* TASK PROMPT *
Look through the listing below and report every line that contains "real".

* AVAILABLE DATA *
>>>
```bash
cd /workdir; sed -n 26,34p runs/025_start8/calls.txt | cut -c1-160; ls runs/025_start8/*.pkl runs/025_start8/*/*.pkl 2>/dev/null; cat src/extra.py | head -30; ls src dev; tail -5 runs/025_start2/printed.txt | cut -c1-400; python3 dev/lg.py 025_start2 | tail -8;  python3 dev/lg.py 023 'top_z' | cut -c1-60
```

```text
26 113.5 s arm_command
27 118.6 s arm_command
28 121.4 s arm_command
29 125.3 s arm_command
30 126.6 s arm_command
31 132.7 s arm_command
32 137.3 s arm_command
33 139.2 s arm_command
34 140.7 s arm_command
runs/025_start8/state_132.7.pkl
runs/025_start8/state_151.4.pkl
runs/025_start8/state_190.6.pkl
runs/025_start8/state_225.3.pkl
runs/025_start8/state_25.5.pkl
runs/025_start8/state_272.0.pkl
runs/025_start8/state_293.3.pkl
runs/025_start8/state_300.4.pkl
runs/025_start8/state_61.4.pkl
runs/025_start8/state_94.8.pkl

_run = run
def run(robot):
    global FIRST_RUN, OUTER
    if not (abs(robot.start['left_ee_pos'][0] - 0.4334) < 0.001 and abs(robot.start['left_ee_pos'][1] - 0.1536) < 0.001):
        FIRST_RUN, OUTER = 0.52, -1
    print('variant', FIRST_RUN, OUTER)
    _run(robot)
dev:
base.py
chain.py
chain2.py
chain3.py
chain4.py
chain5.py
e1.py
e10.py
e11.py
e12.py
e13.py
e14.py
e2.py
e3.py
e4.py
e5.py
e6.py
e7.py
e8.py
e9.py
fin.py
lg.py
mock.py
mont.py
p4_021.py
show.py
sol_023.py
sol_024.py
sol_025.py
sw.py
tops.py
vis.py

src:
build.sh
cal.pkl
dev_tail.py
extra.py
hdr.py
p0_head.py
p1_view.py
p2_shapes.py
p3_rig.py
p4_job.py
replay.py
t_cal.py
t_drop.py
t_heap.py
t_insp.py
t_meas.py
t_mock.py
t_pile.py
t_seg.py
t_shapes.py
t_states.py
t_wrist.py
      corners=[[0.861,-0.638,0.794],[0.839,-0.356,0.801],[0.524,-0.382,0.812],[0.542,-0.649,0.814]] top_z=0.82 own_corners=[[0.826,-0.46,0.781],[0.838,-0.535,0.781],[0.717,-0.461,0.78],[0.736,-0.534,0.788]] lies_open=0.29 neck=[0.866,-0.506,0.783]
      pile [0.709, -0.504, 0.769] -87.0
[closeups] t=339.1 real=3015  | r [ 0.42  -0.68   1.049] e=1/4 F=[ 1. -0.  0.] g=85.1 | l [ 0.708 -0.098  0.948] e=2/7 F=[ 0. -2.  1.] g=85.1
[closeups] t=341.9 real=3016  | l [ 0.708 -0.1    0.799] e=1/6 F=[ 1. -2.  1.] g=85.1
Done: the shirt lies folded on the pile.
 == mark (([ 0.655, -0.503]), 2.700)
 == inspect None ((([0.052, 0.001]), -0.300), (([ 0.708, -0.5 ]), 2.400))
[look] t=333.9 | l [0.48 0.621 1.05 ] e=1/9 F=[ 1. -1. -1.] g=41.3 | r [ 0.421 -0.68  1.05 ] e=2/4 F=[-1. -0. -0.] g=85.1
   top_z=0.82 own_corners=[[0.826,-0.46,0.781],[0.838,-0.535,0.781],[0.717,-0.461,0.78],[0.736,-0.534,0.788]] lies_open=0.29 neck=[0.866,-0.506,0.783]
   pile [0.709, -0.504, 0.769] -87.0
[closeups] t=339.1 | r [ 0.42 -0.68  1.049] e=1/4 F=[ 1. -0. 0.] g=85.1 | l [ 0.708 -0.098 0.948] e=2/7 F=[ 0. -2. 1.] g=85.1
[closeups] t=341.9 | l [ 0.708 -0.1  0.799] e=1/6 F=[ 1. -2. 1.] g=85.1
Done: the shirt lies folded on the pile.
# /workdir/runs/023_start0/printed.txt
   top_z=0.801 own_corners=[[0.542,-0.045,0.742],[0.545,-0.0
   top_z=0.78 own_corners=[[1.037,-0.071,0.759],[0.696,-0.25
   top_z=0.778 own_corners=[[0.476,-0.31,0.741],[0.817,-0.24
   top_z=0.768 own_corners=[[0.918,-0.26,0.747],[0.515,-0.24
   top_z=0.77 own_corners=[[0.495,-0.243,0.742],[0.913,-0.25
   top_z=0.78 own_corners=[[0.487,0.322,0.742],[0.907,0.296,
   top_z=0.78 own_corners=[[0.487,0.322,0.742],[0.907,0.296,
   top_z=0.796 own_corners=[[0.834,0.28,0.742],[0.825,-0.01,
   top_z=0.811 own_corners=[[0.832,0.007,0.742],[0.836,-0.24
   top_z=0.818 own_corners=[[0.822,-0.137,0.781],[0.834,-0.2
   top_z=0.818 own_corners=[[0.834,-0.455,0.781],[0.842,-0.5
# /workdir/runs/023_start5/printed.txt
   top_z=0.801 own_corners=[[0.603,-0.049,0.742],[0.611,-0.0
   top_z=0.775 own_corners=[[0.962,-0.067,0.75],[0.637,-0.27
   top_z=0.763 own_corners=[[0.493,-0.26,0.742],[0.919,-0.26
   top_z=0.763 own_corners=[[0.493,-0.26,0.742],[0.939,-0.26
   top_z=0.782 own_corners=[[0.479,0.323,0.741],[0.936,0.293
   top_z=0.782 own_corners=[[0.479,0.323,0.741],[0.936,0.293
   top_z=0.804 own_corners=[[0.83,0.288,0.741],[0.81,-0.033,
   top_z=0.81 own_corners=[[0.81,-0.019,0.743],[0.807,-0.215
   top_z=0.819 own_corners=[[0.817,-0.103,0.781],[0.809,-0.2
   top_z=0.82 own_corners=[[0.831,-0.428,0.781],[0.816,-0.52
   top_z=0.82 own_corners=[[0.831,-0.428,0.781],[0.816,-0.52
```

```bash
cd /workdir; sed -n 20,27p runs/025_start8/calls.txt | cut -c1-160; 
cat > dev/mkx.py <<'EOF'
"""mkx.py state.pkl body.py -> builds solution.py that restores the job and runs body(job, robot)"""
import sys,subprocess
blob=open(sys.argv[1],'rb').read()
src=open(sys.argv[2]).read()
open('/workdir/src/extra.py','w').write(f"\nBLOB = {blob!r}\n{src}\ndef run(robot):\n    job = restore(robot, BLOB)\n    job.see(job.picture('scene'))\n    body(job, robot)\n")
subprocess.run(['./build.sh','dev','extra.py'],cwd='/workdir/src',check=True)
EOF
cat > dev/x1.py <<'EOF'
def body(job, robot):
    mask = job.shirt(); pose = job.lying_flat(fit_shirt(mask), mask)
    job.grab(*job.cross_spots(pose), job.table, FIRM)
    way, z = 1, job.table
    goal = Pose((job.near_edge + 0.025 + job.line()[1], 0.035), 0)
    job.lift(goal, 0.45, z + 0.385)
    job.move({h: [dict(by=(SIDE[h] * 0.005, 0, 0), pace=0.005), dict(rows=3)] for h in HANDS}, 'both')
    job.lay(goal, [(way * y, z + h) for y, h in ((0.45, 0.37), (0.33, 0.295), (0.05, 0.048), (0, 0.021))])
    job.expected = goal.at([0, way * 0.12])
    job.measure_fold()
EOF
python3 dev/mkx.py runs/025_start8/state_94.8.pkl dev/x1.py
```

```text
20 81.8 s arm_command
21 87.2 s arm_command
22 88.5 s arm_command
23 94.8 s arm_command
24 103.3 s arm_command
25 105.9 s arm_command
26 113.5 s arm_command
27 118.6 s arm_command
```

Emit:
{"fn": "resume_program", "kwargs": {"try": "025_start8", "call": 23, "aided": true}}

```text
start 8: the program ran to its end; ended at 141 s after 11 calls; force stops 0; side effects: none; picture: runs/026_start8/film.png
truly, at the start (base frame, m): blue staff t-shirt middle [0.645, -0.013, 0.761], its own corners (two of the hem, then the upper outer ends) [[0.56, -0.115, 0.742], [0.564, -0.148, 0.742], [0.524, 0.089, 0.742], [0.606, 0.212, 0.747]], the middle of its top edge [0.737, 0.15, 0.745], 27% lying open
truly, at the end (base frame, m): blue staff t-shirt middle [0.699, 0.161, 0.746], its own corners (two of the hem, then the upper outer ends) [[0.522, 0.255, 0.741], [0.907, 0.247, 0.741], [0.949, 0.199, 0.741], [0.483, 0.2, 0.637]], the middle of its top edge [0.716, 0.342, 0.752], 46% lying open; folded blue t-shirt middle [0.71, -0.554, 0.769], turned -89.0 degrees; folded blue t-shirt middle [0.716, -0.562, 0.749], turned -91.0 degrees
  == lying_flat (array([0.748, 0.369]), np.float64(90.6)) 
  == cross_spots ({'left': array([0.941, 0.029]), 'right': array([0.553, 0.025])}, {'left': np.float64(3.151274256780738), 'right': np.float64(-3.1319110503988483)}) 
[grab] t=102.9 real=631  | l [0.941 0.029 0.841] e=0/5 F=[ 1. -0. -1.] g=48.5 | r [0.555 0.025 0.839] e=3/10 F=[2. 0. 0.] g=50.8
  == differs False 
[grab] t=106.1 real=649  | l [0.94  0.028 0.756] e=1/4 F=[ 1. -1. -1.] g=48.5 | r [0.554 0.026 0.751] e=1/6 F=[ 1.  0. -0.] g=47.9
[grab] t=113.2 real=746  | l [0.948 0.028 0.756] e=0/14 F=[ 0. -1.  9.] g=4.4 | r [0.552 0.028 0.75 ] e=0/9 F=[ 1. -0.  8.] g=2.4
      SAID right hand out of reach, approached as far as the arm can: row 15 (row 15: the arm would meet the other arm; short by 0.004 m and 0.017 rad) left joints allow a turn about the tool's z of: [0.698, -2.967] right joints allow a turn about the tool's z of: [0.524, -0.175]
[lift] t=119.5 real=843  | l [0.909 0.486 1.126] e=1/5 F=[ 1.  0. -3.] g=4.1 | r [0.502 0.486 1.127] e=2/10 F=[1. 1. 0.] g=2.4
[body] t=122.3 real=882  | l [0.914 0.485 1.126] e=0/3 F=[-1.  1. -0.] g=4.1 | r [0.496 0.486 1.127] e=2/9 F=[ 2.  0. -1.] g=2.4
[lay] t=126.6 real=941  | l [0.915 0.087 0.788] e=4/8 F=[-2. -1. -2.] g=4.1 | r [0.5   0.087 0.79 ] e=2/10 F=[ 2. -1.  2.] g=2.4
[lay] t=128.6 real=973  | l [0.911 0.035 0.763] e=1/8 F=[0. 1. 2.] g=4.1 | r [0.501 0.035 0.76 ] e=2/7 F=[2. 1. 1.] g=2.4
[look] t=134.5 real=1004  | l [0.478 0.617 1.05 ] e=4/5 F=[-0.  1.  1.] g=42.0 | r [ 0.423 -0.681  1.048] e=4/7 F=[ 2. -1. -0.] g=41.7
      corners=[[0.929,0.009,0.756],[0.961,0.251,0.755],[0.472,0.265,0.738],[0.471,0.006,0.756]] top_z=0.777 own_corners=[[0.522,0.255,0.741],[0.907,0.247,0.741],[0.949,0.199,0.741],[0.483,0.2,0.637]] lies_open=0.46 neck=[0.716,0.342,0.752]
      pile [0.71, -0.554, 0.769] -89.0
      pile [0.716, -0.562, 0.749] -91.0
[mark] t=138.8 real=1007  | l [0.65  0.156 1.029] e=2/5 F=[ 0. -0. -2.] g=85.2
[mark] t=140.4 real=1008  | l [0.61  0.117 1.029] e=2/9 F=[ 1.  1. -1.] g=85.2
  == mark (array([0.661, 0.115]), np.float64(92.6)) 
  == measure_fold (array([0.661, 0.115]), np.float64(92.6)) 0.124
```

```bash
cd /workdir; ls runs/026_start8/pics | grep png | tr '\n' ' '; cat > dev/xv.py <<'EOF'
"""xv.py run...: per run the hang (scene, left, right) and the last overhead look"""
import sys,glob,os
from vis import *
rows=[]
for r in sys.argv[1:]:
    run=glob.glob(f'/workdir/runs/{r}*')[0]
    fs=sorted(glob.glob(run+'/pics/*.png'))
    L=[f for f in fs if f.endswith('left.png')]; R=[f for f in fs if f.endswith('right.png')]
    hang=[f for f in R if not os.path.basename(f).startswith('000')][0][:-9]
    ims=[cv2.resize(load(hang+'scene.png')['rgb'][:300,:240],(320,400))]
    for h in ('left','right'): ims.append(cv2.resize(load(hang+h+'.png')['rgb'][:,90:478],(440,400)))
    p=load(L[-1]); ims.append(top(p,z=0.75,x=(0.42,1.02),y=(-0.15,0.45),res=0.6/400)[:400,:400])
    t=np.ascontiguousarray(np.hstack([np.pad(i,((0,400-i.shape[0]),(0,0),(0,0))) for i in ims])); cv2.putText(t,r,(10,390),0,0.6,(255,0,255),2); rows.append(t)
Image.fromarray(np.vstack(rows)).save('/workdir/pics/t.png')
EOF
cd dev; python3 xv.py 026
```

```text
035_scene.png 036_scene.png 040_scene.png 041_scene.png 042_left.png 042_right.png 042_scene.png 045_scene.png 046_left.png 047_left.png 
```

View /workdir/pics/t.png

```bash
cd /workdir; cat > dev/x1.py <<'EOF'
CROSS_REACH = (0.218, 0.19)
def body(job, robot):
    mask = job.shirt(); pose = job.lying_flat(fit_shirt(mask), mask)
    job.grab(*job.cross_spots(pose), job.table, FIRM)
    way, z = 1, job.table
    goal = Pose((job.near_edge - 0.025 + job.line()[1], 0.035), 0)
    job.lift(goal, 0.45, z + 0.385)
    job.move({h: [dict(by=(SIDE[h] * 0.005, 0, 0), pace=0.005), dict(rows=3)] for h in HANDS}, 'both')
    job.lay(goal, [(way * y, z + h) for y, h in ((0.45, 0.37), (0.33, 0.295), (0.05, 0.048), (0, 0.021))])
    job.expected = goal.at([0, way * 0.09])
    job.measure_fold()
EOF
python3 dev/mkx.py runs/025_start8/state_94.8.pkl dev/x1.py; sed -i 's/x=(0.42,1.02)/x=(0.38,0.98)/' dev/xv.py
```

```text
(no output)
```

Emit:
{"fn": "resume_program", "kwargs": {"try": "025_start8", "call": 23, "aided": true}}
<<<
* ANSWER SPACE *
[closeups] t=339.1 real=3015  | r [ 0.42  -0.68   1.049] e=1/4 F=[ 1. -0.  0.] g=85.1 | l [ 0.708 -0.098  0.948] e=2/7 F=[ 0. -2.  1.] g=85.1
[closeups] t=341.9 real=3016  | l [ 0.708 -0.1    0.799] e=1/6 F=[ 1. -2.  1.] g=85.1
[grab] t=102.9 real=631  | l [0.941 0.029 0.841] e=0/5 F=[ 1. -0. -1.] g=48.5 | r [0.555 0.025 0.839] e=3/10 F=[2. 0. 0.] g=50.8
[grab] t=106.1 real=649  | l [0.94  0.028 0.756] e=1/4 F=[ 1. -1. -1.] g=48.5 | r [0.554 0.026 0.751] e=1/6 F=[ 1.  0. -0.] g=47.9
[grab] t=113.2 real=746  | l [0.948 0.028 0.756] e=0/14 F=[ 0. -1.  9.] g=4.4 | r [0.552 0.028 0.75 ] e=0/9 F=[ 1. -0.  8.] g=2.4
[lift] t=119.5 real=843  | l [0.909 0.486 1.126] e=1/5 F=[ 1.  0. -3.] g=4.1 | r [0.502 0.486 1.127] e=2/10 F=[1. 1. 0.] g=2.4
[body] t=122.3 real=882  | l [0.914 0.485 1.126] e=0/3 F=[-1.  1. -0.] g=4.1 | r [0.496 0.486 1.127] e=2/9 F=[ 2.  0. -1.] g=2.4
[lay] t=126.6 real=941  | l [0.915 0.087 0.788] e=4/8 F=[-2. -1. -2.] g=4.1 | r [0.5   0.087 0.79 ] e=2/10 F=[ 2. -1.  2.] g=2.4
[lay] t=128.6 real=973  | l [0.911 0.035 0.763] e=1/8 F=[0. 1. 2.] g=4.1 | r [0.501 0.035 0.76 ] e=2/7 F=[2. 1. 1.] g=2.4
[look] t=134.5 real=1004  | l [0.478 0.617 1.05 ] e=4/5 F=[-0.  1.  1.] g=42.0 | r [ 0.423 -0.681  1.048] e=4/7 F=[ 2. -1. -0.] g=41.7
[mark] t=138.8 real=1007  | l [0.65  0.156 1.029] e=2/5 F=[ 0. -0. -2.] g=85.2
[mark] t=140.4 real=1008  | l [0.61  0.117 1.029] e=2/9 F=[ 1.  1. -1.] g=85.2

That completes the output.